29 Mar 2015

Rishikesh, where wishes come true

Rishikesh travel

Ever since the Beatles dropped by for a visit to Maharishi Mahesh Yogi’s Ashram, Rishikesh has catapulted to Western fame. Located in the Dehradun district, Rishikesh is a small town in the state of Uttarakhand. Popularly known as the World Capital of Yoga, Rishikesh is a home to numerous yoga centres that attract tourists from all over the world.

I write for a travel column in a national daily and my boss asked me to do a cover on Rishikesh. Set on the fast lowing Ganges and surrounded by forested mountains, Rishikesh is a spiritual town located 24 kms upstream from Haridwar. I reached the town in afternoon and after a fulfilling lunch and a nap session, I set out to explore the Place of Sagas in the evening. Triveni Ghat is the confluence of three rivers namely the Ganges, the Yamuna and the Saraswati. A beautiful breeze blew down the valley setting the temple bells ringing as the priests clad in saffron clothes started the night aarti. I was mesmerized by the beauty of it. Pilgrims and tourists flocked together to pray and for a moment it seemed as if science was all wrong and God was above all. The locals in Rishikesh believe that whoever takes a bath in the water of the ghat is set free from all his sins.

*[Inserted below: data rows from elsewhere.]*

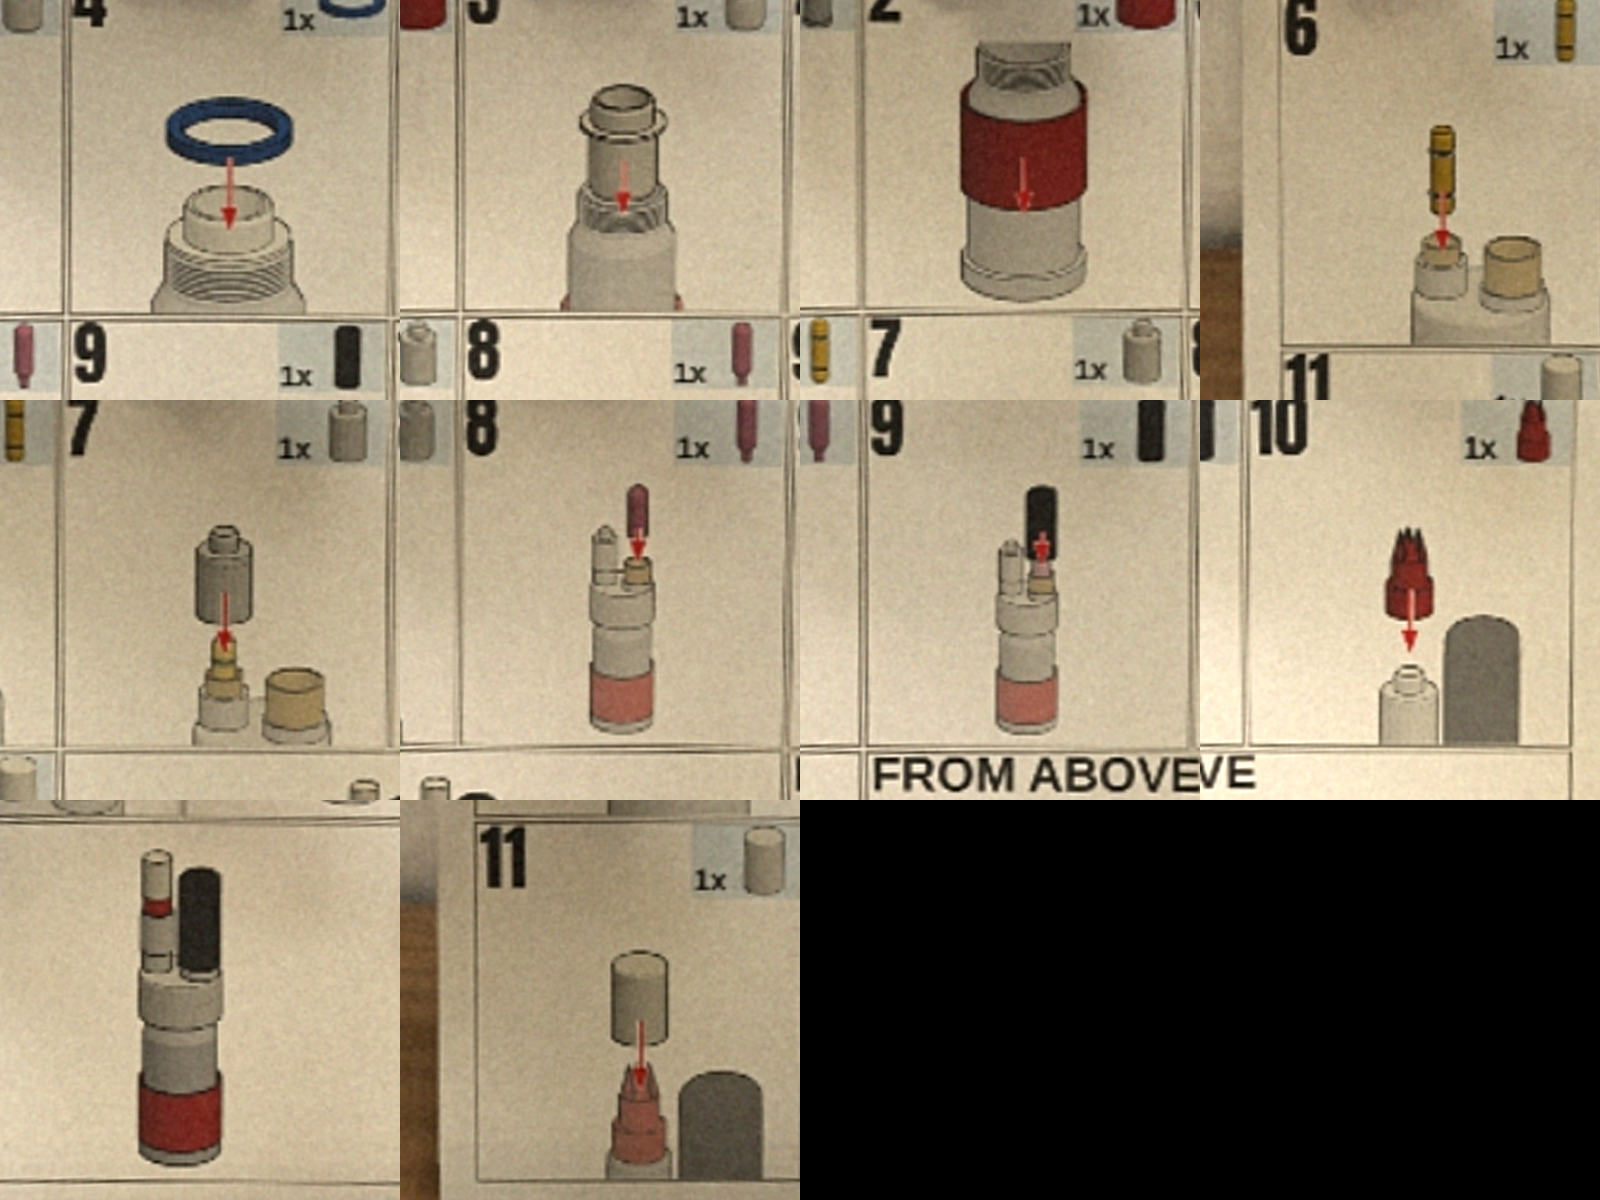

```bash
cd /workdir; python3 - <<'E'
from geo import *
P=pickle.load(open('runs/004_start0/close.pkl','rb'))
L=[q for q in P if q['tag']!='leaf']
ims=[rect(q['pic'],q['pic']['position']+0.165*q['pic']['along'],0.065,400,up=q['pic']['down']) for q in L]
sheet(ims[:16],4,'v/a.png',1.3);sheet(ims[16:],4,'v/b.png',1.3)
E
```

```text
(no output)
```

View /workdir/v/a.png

Next morning after a quick breakfast post the morning aarti, I set out for Lakshman Jhula. It is a 450 feet long iron suspension and is one of the most prominent landmarks of Rishikesh and is made over the Ganges to cross the river. There are many popular belief related to this bridge. It is said that Lakshman crossed Ganges on jute ropes and the bridge has been built on the same lines. The view from this bridge is spectacular. In fact, there is another very common belief that once again brings Ramayana and Rishikesh together. It is said that Lord Rama carried out his penance in Rishikesh for killing Ravana, the demon king of Lanka. On the east bank of Ganges at Lakshman Jhula is the Trayambakeshwar Temple, which is 13 stories high and houses different deities. Tourists make it a point to visit this temple and no exception was I.

If there is a bridge dedicated to Lord Laxmana, wouldn’t it be strange if there isn’t one dedicated to Lord Rama? Well, the Ram Jhula is situated 3 km north of Rishikesh. Ram Jhula is a recently constructed bridge connecting Shivananda Ashram and Sawarg Ashram. The fresh air and the music of the flowing river just add to the beauty of the place.

My fondness for yoga wouldn’t let me miss visiting the Swarg Ashram and it was amazing. My solo tip to Rishikesh was not just delighting but also infused my soul with a spiritual high. I now feel the rightness of Rishikesh being called the spiritual ‘ground zero’ by not just men of today but also in the age old scriptures of Puranas.